A transition zone of thorn scrub from Madagascar and Mexico leads onto a Baja California desert biome. The stream, meanwhile, meanders to the saltwater marsh (transported in sections from the Florida Everglades) that gives onto the 10.6-meter-deep (35-ft.) ocean with its own coral reef and waves that can rise as high as 1.2 meters (4 ft.). Mangroves in the marsh are host to frogs, turtles and crabs, and the ocean includes 1,000 species of plants and animals.
The wilderness biomes, stretching along the horizontal axis of the T-shaped structure, will be nice places to visit, but the eight Biosphereans will not live there. Their home is in the stem of the T, where they will grow their food in a 0.2-hectare (0.5-acre) area. Although the experiment will not start for a few months, the farm is already producing crops. Rice grows in flooded paddies that are shared with tilapias -- African fish -- which eat algae and . water ferns and in turn fertilize the water with their waste. Papaya and bananas are ripening in moist heat and late-summer sun. Sorghum, amaranth, dill, oregano, soybeans, corn, tomatoes, onions and other crops are all growing in compost without pesticides and with only natural predators, such as spiders, wasps, lacewings and ladybugs, to keep voracious insects away.

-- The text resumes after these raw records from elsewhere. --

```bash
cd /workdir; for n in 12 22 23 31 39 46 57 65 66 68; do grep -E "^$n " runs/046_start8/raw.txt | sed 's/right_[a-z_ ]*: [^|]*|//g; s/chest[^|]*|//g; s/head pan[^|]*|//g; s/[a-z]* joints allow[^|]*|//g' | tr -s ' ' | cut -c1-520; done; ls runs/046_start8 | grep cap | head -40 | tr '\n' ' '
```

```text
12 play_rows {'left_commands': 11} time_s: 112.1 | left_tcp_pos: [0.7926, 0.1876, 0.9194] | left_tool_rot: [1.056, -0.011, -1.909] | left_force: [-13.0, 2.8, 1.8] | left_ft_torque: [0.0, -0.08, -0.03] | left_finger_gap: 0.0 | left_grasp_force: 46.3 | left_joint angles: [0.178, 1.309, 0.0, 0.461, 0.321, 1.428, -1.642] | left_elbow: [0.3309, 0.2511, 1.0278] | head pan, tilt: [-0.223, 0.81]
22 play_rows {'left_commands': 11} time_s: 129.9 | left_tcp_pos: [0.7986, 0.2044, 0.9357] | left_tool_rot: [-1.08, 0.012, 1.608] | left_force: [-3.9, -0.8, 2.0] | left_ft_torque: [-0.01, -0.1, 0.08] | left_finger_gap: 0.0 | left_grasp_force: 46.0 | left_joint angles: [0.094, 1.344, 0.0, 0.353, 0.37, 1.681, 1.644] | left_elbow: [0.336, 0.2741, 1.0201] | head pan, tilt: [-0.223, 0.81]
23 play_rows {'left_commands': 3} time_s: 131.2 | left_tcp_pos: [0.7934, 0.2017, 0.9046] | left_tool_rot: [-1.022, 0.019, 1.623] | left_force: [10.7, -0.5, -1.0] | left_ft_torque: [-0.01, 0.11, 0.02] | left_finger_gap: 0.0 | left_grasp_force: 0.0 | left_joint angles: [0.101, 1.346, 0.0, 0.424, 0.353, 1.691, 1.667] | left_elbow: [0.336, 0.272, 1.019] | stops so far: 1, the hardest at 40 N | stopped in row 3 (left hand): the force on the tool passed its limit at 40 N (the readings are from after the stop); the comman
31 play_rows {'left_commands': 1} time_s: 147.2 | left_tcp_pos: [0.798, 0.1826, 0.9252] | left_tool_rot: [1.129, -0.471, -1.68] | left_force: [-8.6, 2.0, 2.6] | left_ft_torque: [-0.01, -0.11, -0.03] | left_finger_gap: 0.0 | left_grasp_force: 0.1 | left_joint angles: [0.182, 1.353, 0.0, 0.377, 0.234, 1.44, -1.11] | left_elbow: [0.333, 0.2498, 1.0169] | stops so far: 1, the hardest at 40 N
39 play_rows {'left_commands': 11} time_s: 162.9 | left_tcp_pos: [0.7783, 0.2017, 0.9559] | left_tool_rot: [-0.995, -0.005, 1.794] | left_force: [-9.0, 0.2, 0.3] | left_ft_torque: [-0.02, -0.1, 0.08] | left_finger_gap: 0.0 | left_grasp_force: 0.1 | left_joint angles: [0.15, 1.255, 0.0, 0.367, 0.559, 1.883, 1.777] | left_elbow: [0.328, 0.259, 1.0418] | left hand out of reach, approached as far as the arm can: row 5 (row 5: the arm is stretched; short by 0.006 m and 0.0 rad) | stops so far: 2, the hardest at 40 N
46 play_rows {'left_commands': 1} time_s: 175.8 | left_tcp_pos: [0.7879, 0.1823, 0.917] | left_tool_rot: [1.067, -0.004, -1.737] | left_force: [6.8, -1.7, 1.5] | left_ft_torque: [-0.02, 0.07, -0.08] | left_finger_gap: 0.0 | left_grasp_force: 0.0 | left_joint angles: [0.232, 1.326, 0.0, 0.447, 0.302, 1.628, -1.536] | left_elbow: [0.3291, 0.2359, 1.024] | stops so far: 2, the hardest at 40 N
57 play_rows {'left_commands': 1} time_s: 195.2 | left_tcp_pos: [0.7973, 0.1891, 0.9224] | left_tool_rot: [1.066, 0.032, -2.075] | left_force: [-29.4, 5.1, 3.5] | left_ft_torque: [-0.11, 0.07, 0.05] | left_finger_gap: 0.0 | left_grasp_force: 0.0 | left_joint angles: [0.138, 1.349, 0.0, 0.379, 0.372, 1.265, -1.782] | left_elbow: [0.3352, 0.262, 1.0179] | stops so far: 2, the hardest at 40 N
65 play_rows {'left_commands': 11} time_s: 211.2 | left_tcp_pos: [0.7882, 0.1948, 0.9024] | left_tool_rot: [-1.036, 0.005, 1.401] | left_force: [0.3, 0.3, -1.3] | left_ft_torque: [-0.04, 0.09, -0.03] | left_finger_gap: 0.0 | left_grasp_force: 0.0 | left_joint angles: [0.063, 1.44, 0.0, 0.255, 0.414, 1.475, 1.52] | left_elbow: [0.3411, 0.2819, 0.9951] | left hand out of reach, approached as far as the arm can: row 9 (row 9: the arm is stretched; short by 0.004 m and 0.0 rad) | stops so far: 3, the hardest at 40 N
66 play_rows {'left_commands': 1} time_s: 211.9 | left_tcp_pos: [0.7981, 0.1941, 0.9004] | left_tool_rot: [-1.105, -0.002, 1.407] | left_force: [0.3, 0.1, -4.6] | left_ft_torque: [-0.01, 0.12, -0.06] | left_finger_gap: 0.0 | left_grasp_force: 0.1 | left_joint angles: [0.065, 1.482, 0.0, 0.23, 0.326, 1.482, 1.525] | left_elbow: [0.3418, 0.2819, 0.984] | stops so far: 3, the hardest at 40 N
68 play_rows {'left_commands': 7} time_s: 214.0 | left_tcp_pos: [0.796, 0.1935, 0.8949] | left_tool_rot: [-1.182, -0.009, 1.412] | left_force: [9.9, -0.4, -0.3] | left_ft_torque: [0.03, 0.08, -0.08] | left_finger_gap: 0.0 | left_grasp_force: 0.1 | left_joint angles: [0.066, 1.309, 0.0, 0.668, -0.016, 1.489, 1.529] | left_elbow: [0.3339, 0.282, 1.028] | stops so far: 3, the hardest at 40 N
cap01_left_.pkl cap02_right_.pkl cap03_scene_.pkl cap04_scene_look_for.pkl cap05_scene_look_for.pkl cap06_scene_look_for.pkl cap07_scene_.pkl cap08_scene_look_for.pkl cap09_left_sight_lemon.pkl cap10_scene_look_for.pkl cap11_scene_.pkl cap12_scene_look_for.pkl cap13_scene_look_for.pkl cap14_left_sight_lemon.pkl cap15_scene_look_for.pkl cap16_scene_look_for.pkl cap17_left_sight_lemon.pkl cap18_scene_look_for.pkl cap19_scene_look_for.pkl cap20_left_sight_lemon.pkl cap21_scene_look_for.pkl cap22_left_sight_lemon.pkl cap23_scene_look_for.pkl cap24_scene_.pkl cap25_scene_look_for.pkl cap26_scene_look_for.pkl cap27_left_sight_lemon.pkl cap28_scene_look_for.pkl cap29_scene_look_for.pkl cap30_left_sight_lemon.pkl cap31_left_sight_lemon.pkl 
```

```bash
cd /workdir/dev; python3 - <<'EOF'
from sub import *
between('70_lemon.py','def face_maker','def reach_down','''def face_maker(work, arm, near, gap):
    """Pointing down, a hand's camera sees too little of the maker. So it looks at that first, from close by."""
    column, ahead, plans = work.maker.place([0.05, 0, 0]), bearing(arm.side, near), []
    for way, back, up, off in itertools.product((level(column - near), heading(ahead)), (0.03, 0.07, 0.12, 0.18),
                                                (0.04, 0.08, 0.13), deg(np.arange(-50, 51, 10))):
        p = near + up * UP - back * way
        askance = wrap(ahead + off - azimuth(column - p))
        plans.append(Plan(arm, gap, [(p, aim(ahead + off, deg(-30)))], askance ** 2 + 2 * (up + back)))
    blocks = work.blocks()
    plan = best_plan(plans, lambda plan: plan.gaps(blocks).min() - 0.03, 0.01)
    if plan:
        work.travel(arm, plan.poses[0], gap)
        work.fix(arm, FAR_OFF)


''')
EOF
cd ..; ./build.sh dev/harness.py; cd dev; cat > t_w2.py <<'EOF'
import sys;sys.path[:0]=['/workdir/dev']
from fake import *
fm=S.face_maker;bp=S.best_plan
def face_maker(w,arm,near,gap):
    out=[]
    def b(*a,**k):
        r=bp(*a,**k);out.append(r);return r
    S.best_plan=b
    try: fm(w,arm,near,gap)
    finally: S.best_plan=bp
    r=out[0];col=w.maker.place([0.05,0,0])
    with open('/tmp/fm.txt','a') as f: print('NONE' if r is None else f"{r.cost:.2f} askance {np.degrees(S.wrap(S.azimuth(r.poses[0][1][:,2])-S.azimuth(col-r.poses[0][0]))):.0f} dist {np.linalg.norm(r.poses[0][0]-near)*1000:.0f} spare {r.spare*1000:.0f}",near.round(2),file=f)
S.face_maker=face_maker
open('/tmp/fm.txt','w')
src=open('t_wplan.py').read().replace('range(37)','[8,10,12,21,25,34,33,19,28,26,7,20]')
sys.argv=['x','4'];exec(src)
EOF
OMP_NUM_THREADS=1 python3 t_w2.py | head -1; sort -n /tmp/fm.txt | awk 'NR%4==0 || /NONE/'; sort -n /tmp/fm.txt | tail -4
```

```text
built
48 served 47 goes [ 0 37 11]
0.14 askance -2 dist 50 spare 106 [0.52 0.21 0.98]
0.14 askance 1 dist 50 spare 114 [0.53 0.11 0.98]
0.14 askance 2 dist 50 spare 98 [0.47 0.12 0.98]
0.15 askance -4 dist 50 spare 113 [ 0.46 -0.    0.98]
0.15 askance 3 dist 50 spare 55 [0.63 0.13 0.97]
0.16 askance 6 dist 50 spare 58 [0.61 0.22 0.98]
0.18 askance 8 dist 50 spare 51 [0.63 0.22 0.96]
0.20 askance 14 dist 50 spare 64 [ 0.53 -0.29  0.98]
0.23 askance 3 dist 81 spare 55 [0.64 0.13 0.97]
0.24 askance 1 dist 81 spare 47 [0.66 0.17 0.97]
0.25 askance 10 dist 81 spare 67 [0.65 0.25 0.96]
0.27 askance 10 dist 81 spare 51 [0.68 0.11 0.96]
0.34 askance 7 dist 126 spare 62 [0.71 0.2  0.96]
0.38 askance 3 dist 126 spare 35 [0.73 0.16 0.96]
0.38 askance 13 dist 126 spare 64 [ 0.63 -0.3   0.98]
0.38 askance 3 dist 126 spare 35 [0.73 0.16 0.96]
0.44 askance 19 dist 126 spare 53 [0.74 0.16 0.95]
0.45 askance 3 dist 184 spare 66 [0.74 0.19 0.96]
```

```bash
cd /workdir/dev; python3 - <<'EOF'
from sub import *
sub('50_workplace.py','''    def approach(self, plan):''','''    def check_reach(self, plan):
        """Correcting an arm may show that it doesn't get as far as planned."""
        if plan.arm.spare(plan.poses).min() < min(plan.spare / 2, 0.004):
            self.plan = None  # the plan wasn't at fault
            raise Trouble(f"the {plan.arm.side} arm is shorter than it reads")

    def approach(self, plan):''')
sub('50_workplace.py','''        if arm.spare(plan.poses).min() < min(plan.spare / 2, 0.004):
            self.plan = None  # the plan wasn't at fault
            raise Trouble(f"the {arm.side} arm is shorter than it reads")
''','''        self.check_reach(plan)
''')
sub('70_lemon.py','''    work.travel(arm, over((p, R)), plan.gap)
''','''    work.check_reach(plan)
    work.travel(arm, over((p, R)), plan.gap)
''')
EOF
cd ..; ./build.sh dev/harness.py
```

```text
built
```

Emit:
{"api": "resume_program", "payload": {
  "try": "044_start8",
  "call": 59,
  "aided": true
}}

The absence of pesticides and the emphasis on natural fertilizer are designed not only to keep the experiment as untainted as possible, but also to protect the health of the human consumers; because all the air and water in Biosphere II is continually recycled and regenerated, it is important that no poisons be introduced into the system anywhere. Otherwise, as a project scientist puts it, "we'd be drinking pollutants in a couple of days."
Isolated as they are, the Biosphereans will at least have reasonably comfortable accommodations. Each person has a 34-sq.-meter (360-sq.-ft.) apartment, with a common dining hall and recreation facilities. They will have computer and voice communications with the outside world and their own Mission Control. In case of emergency, someone can be removed through an air lock without interfering with the functioning of the closed environment.
Margret Augustine, the project's director and co-architect, estimates that the Biosphereans will spend about four hours a day doing scientific work and four hours on food production. Eggs will be collected from the Biospherean chickens, milk from the Biospherean goats, fish from the rice paddies or the ocean, meat from a plentiful supply of Vietnamese potbellied pigs. Surveying the desert biome he helped build from a cliffside in the savannah area, botanist Tony Burgess of the University of Arizona admits, "I thought I knew a lot about ecology when I started this. But this has been the most humbling experience of my life. Mies van der Rohe was right when he said, 'God is in the details.' "
It has been a formidable task to organize these details -- assembling plant strains, microbes, insects, and putting them together with bats, bush babies, lizards, tortoises and other life forms. No one expects all the species to survive; in fact, Burgess believes that between a quarter and a third will become extinct during the two-year period. But that is part of the experiment as well. Scientists do not necessarily know which plants and animals are best suited to self-contained habitats, and trial and error is the only way to be sure. Says Carl Hodges, director of the Environmental Research Laboratory of the University of Arizona, who directed the research and development for Biosphere's farm: "This is not an academic exercise meant to generate Ph.D.s." If it works, it will instead be hailed as one of the most concrete contributions ever made to understanding the workings of Biosphere I.